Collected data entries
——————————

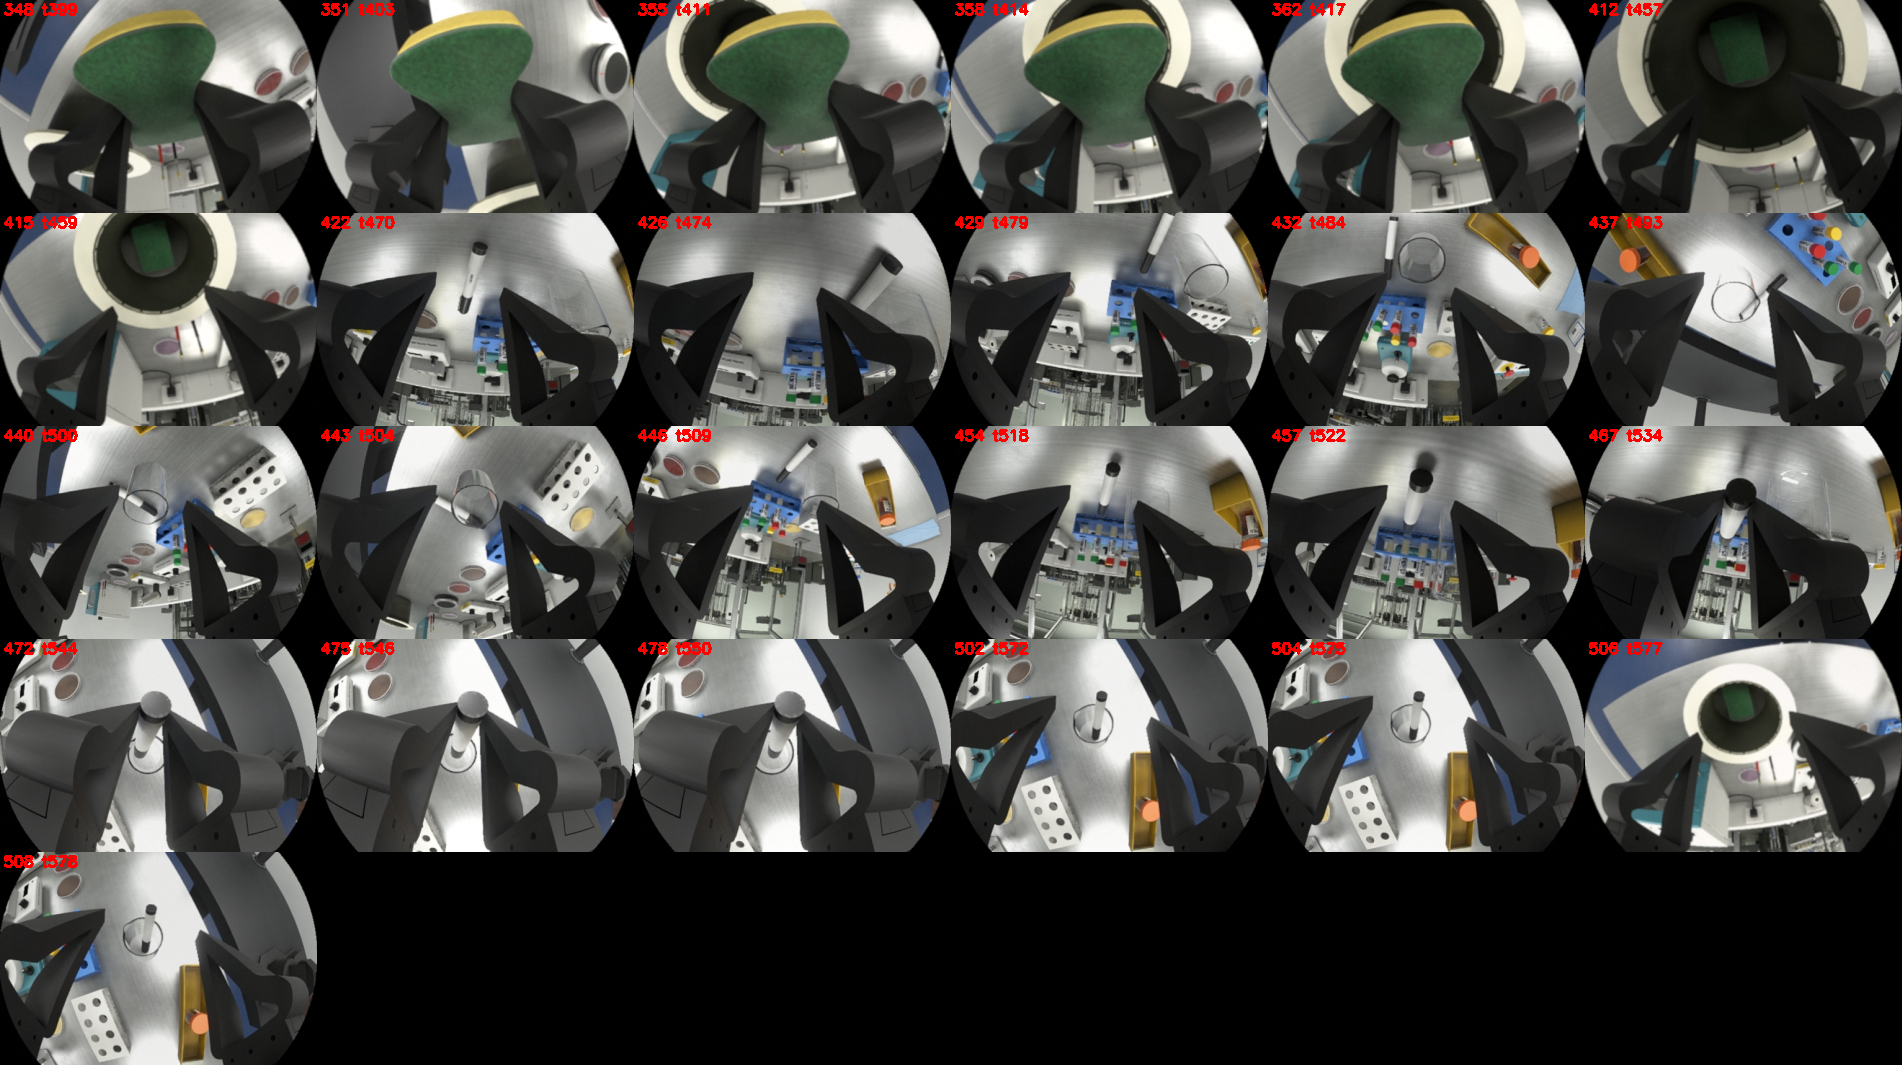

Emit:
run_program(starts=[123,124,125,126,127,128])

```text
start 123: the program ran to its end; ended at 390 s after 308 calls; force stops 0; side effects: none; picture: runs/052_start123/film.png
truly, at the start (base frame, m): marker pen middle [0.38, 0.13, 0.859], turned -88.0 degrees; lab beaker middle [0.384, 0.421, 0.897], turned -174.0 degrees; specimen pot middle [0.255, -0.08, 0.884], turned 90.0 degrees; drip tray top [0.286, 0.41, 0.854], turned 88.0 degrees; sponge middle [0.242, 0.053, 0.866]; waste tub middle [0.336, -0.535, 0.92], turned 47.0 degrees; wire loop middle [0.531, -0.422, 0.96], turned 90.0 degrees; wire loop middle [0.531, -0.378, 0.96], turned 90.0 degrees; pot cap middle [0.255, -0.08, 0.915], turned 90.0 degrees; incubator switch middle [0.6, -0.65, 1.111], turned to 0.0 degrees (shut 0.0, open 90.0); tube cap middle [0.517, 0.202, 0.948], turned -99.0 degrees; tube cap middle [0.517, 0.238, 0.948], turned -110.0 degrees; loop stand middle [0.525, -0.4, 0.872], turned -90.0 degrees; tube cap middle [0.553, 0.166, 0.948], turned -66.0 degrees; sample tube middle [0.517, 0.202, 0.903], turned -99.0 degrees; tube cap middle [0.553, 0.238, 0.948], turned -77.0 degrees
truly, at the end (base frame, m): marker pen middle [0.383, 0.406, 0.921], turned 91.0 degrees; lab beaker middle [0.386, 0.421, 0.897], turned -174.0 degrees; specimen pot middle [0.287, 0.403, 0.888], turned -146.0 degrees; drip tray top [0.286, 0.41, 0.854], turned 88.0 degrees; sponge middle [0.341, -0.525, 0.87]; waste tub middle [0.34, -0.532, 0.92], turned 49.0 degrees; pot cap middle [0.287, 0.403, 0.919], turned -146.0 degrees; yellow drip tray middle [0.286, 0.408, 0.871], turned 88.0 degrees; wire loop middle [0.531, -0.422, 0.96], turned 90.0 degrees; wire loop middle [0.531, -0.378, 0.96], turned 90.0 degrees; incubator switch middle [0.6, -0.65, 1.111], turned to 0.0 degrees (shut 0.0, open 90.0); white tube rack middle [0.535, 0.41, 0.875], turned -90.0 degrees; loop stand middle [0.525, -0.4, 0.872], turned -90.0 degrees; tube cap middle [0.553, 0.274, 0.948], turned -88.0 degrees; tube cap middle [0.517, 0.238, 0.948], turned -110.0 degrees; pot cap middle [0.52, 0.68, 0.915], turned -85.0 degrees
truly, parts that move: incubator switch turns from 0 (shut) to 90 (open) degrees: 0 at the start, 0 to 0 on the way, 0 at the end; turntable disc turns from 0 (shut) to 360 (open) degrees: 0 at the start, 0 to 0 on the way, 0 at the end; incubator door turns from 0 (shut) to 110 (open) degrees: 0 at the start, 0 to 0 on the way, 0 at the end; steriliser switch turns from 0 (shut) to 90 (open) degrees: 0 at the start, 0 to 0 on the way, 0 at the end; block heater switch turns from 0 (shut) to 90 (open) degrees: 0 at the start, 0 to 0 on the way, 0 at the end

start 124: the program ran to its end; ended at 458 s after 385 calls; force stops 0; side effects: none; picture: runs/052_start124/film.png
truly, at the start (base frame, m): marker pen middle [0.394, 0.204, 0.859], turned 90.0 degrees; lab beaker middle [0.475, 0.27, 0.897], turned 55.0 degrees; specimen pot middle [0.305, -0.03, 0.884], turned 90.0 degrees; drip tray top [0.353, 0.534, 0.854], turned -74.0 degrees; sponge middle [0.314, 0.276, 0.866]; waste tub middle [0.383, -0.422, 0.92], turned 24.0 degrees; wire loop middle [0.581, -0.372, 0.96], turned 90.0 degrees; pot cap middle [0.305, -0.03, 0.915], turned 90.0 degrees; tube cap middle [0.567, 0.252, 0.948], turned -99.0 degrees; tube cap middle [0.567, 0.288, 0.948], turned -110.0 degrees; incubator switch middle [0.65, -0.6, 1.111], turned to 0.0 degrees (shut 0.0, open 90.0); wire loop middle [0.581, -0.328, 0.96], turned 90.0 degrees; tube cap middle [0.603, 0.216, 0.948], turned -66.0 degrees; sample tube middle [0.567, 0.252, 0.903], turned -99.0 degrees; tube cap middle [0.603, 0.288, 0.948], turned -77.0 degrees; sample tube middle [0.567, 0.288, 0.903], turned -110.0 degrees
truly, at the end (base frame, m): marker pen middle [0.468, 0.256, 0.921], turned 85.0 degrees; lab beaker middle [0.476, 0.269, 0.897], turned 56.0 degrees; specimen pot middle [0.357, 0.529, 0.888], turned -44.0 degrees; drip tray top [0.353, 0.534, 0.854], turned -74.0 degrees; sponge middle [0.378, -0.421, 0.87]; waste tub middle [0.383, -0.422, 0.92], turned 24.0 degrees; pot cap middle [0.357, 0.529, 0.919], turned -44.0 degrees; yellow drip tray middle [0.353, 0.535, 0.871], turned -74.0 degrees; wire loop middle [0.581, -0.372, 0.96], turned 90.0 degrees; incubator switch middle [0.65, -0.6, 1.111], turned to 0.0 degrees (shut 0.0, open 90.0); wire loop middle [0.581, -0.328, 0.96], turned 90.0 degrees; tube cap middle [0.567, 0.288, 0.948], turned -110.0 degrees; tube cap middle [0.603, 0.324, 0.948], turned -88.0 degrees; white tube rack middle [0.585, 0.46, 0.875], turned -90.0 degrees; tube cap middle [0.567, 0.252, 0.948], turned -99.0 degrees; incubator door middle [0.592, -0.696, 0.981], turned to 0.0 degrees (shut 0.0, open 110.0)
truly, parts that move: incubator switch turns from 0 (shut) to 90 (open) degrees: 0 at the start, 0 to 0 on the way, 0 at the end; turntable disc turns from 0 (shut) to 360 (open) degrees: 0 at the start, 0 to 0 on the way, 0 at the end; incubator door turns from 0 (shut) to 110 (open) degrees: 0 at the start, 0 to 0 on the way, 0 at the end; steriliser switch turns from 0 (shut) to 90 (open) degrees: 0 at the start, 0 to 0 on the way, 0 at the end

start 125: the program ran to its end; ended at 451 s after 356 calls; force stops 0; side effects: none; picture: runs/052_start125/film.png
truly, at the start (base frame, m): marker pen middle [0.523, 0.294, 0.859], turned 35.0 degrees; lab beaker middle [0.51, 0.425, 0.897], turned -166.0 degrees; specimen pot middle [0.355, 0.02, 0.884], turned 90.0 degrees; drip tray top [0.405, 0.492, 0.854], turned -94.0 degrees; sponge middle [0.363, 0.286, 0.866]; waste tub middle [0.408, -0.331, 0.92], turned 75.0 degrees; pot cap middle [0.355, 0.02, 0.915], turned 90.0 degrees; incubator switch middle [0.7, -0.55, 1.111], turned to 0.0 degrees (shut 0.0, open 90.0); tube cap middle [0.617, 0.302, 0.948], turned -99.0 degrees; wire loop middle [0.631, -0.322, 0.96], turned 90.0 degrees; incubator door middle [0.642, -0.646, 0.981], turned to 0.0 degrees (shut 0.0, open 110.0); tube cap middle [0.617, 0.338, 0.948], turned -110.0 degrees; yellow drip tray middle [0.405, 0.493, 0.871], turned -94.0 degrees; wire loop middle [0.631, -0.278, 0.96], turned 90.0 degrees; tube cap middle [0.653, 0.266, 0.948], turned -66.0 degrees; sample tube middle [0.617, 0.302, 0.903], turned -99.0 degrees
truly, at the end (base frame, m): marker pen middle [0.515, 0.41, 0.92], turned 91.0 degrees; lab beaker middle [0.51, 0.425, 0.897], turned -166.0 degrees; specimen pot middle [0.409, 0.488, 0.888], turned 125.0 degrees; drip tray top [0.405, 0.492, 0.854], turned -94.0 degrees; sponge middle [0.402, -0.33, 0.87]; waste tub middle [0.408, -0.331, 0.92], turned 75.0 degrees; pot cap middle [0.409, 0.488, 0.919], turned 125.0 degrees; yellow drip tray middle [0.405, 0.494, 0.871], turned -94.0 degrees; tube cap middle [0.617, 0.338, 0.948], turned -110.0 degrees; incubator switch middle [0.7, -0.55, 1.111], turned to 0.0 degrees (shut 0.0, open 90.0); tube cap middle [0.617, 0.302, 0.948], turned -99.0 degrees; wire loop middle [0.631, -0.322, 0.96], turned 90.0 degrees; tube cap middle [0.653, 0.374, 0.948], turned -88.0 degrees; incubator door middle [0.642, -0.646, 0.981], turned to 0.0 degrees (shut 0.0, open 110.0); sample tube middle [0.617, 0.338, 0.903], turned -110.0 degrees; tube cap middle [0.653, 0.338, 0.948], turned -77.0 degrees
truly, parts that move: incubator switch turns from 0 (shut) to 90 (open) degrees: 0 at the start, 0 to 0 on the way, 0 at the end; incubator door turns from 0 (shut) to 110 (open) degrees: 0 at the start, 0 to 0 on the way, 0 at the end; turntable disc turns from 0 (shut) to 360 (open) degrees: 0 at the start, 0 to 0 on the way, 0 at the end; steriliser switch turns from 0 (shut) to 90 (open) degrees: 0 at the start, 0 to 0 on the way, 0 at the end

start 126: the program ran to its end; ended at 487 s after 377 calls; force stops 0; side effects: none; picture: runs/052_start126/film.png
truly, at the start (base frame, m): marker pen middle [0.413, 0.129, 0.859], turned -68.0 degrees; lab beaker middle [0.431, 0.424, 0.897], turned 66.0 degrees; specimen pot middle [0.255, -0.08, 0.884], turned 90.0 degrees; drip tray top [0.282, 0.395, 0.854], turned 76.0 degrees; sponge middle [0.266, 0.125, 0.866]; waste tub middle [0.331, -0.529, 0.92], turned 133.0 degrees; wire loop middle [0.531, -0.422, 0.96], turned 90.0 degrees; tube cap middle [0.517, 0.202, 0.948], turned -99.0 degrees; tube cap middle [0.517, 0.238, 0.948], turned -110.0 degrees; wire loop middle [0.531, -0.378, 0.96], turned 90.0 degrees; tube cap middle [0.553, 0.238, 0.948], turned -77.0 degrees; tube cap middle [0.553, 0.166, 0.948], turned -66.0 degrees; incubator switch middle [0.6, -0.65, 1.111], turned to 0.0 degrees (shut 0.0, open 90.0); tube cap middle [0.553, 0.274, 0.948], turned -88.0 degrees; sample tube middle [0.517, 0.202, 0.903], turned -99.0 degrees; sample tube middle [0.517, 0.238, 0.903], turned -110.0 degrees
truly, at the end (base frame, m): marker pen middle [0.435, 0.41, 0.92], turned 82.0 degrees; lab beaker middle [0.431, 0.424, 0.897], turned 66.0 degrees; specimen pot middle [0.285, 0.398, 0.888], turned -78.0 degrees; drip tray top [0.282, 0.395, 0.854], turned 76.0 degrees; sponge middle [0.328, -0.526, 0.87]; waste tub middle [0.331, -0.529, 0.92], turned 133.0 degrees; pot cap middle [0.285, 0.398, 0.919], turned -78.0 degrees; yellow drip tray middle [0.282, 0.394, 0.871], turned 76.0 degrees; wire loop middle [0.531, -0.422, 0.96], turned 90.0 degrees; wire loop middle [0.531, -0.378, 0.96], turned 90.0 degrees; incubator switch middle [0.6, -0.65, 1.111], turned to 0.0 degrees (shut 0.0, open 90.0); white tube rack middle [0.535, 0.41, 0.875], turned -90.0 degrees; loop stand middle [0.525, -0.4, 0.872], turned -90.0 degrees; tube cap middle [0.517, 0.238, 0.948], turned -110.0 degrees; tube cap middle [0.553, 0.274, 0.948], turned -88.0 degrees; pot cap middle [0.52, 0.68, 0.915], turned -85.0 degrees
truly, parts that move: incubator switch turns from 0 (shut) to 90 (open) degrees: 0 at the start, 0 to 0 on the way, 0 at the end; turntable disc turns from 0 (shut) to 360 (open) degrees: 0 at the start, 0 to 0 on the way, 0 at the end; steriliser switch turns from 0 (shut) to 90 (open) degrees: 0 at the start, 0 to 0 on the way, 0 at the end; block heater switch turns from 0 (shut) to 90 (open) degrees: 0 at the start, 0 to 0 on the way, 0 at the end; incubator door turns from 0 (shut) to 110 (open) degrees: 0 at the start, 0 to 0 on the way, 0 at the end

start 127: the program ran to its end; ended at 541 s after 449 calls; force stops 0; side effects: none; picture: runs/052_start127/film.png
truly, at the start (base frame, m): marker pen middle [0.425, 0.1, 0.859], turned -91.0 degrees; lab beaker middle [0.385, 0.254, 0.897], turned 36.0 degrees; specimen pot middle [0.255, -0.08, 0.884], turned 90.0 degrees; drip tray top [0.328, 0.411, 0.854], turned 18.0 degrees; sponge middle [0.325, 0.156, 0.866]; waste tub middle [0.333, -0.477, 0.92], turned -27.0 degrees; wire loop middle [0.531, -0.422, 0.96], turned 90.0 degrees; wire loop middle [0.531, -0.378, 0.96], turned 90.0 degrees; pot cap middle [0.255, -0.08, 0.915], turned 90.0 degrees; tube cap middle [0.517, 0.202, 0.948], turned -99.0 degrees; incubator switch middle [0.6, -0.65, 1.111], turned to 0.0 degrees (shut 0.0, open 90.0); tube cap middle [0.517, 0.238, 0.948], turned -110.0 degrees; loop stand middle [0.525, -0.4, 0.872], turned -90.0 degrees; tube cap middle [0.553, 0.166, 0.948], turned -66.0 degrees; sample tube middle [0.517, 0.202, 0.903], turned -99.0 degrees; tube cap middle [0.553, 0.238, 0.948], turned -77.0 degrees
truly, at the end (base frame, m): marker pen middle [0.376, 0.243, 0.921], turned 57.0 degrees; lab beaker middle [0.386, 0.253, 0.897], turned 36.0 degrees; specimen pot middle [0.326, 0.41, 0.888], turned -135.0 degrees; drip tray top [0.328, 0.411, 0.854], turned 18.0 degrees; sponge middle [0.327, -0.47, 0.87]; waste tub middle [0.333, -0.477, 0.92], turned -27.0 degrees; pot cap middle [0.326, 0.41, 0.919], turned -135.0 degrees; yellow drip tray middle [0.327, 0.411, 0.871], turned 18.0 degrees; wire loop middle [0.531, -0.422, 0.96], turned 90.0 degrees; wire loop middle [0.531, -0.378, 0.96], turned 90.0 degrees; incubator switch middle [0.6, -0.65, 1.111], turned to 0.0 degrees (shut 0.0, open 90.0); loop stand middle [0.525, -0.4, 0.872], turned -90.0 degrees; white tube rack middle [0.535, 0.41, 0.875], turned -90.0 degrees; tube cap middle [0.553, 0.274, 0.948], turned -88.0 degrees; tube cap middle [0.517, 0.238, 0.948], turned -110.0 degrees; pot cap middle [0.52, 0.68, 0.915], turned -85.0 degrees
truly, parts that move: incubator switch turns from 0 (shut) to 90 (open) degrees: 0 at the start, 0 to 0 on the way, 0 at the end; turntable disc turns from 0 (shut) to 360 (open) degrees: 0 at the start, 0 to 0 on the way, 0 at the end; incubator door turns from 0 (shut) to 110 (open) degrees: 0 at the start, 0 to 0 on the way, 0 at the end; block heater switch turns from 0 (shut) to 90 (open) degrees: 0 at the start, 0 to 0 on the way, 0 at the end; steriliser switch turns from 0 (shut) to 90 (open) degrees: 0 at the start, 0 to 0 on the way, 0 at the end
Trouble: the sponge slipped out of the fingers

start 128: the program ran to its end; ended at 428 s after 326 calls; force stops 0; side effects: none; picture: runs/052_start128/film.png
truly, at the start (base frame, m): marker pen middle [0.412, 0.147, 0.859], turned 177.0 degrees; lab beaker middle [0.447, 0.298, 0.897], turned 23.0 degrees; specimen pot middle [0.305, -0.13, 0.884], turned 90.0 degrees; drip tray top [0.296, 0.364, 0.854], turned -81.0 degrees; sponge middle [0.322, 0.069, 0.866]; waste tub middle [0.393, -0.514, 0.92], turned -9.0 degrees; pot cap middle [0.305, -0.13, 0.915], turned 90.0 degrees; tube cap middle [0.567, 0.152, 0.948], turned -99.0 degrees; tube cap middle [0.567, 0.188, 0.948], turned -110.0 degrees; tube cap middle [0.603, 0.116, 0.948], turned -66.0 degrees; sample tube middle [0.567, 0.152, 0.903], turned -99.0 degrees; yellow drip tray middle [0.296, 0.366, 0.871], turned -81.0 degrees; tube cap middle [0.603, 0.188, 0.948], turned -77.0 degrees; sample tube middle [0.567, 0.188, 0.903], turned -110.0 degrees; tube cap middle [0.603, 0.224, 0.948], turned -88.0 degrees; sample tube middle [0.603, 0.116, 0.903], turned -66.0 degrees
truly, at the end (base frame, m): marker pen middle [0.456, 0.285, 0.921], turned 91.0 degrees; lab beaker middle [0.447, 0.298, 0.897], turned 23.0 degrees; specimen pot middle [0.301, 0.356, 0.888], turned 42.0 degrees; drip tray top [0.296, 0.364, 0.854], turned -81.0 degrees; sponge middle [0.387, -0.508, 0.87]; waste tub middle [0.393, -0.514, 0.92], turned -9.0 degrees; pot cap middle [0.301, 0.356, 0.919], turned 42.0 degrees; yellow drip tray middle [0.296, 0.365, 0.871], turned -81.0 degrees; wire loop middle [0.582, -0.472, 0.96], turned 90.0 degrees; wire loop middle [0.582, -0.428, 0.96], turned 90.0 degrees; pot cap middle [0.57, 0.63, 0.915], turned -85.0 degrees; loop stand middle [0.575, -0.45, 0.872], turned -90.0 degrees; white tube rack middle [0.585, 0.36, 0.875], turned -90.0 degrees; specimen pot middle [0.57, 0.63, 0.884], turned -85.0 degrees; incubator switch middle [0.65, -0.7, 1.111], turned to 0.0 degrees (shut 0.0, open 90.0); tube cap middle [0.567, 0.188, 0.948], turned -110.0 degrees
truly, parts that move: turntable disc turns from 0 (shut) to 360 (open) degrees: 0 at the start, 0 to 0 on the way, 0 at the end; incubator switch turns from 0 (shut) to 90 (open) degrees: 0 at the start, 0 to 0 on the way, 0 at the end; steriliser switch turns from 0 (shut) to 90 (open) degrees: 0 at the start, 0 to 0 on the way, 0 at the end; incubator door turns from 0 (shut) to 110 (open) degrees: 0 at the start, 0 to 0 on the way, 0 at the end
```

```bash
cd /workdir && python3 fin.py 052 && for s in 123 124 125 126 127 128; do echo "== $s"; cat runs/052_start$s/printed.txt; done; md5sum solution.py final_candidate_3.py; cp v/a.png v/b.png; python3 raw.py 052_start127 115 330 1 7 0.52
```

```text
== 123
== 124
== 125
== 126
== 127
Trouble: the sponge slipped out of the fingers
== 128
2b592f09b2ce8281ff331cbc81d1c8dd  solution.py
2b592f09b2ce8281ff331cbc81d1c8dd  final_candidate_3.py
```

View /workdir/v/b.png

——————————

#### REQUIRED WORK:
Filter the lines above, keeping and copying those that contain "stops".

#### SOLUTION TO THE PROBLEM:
start 123: the program ran to its end; ended at 390 s after 308 calls; force stops 0; side effects: none; picture: runs/052_start123/film.png
start 124: the program ran to its end; ended at 458 s after 385 calls; force stops 0; side effects: none; picture: runs/052_start124/film.png
start 125: the program ran to its end; ended at 451 s after 356 calls; force stops 0; side effects: none; picture: runs/052_start125/film.png
start 126: the program ran to its end; ended at 487 s after 377 calls; force stops 0; side effects: none; picture: runs/052_start126/film.png
start 127: the program ran to its end; ended at 541 s after 449 calls; force stops 0; side effects: none; picture: runs/052_start127/film.png
start 128: the program ran to its end; ended at 428 s after 326 calls; force stops 0; side effects: none; picture: runs/052_start128/film.png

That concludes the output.